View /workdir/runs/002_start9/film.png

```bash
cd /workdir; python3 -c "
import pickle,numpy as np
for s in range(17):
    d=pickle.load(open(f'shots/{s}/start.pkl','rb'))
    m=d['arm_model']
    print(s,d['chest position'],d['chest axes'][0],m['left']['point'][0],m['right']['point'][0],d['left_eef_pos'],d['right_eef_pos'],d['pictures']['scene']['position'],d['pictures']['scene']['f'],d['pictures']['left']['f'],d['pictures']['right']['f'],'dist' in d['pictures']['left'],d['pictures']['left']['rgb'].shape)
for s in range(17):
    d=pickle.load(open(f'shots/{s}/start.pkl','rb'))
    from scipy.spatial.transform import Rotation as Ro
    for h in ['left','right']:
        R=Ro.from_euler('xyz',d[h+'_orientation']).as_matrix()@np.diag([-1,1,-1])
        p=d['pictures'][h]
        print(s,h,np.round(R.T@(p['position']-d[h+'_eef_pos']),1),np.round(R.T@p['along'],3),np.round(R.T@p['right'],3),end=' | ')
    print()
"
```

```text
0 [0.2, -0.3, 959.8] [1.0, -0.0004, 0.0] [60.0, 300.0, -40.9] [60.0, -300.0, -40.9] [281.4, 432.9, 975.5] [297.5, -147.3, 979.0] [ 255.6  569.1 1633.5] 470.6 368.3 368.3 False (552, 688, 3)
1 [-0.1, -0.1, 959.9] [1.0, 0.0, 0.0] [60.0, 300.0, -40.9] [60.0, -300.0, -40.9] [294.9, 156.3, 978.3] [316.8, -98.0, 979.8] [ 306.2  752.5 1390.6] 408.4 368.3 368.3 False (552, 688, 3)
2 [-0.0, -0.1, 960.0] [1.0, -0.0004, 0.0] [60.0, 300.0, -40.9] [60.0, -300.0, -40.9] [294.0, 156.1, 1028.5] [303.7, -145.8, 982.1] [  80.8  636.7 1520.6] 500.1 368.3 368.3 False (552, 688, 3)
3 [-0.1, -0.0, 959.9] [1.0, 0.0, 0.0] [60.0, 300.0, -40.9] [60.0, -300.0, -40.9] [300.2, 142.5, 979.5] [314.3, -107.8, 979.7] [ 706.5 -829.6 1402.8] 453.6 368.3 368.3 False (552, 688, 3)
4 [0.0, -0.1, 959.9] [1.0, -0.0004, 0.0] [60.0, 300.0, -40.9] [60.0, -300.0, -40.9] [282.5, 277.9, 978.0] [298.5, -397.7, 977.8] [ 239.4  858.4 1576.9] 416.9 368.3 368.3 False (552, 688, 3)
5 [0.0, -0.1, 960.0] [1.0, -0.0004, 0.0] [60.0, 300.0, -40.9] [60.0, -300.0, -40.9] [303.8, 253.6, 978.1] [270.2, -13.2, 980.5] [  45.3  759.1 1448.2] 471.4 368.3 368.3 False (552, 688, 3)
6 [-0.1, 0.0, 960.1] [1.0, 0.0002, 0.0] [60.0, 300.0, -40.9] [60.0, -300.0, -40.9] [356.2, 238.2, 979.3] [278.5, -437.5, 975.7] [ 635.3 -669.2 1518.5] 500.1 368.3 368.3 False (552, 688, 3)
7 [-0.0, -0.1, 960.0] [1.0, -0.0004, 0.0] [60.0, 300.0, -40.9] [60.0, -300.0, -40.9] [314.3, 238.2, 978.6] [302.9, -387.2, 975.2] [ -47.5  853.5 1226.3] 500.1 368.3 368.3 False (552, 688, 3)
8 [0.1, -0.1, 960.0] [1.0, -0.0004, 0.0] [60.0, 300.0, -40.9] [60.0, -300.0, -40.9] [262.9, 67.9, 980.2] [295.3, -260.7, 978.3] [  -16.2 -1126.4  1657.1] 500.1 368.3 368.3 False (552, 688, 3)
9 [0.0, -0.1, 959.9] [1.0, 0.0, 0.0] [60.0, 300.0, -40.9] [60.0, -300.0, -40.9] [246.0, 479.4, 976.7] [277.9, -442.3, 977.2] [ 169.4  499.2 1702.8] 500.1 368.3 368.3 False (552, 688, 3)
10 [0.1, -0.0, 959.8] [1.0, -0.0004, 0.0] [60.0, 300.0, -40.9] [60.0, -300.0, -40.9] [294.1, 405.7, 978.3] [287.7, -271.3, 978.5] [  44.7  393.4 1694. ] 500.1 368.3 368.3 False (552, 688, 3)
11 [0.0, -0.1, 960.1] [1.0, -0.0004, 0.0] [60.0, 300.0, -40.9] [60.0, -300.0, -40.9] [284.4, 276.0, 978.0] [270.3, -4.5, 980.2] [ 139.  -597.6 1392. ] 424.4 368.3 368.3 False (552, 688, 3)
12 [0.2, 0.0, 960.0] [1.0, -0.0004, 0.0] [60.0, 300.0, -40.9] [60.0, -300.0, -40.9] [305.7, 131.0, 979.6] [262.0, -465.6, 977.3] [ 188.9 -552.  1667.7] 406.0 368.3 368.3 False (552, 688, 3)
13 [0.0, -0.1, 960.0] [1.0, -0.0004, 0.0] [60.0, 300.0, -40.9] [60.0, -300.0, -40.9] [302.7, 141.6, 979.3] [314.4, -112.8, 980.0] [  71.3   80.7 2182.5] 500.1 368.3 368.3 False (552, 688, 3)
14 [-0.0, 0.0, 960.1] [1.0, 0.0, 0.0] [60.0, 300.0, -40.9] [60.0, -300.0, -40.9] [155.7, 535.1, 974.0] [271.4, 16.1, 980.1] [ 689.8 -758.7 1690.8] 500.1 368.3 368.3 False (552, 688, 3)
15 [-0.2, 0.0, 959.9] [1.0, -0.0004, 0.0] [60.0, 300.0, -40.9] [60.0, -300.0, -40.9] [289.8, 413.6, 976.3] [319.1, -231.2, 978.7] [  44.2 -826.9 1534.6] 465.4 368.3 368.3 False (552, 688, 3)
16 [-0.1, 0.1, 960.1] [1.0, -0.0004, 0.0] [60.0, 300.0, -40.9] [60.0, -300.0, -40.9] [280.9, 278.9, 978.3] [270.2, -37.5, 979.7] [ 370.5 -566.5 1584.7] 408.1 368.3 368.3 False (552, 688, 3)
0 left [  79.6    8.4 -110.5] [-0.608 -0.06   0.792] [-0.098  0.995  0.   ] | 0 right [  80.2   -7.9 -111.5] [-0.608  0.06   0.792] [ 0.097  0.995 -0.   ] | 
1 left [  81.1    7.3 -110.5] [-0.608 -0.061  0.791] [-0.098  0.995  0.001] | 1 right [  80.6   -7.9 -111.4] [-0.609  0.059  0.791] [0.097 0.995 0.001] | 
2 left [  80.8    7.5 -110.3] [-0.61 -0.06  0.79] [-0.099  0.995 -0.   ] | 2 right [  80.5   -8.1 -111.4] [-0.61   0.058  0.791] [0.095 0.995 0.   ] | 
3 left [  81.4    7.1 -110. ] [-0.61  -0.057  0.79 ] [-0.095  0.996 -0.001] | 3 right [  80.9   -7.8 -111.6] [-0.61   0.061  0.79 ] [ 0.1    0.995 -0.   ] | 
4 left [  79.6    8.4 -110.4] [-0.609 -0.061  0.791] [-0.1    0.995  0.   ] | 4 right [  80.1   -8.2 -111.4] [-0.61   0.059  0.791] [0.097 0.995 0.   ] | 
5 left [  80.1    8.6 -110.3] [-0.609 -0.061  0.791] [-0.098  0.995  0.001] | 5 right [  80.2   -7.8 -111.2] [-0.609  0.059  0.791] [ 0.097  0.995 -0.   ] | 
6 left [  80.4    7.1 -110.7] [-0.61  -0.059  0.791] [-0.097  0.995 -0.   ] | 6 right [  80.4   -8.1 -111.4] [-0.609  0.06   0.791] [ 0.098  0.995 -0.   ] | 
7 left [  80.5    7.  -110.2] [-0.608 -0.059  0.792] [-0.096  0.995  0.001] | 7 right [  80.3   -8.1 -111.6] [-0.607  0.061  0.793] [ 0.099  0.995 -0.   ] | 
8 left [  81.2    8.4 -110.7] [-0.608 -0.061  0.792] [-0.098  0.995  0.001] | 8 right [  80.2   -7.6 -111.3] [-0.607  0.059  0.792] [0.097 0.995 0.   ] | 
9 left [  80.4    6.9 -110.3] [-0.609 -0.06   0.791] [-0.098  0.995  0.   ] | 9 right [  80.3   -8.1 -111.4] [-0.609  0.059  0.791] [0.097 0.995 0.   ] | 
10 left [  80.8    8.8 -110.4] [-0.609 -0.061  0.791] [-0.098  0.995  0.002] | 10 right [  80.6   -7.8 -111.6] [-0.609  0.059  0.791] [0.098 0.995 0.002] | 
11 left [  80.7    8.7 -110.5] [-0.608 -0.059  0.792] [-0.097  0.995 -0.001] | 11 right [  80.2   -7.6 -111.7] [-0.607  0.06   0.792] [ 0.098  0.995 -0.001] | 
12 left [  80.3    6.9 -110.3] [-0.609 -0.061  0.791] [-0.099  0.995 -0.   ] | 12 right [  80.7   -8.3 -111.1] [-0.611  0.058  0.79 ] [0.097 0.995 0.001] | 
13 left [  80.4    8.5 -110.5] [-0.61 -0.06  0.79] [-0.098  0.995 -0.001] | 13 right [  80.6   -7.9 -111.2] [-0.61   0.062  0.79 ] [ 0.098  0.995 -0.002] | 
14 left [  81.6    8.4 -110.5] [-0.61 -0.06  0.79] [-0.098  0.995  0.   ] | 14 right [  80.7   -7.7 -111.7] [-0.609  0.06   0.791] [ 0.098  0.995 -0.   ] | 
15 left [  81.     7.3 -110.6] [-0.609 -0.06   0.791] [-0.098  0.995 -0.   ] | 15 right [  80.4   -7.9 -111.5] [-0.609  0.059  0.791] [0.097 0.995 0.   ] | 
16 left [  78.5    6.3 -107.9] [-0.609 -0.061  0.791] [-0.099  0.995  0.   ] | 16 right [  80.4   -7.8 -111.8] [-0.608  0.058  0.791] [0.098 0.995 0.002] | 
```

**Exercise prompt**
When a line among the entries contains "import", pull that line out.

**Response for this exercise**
import pickle,numpy as np
    from scipy.spatial.transform import Rotation as Ro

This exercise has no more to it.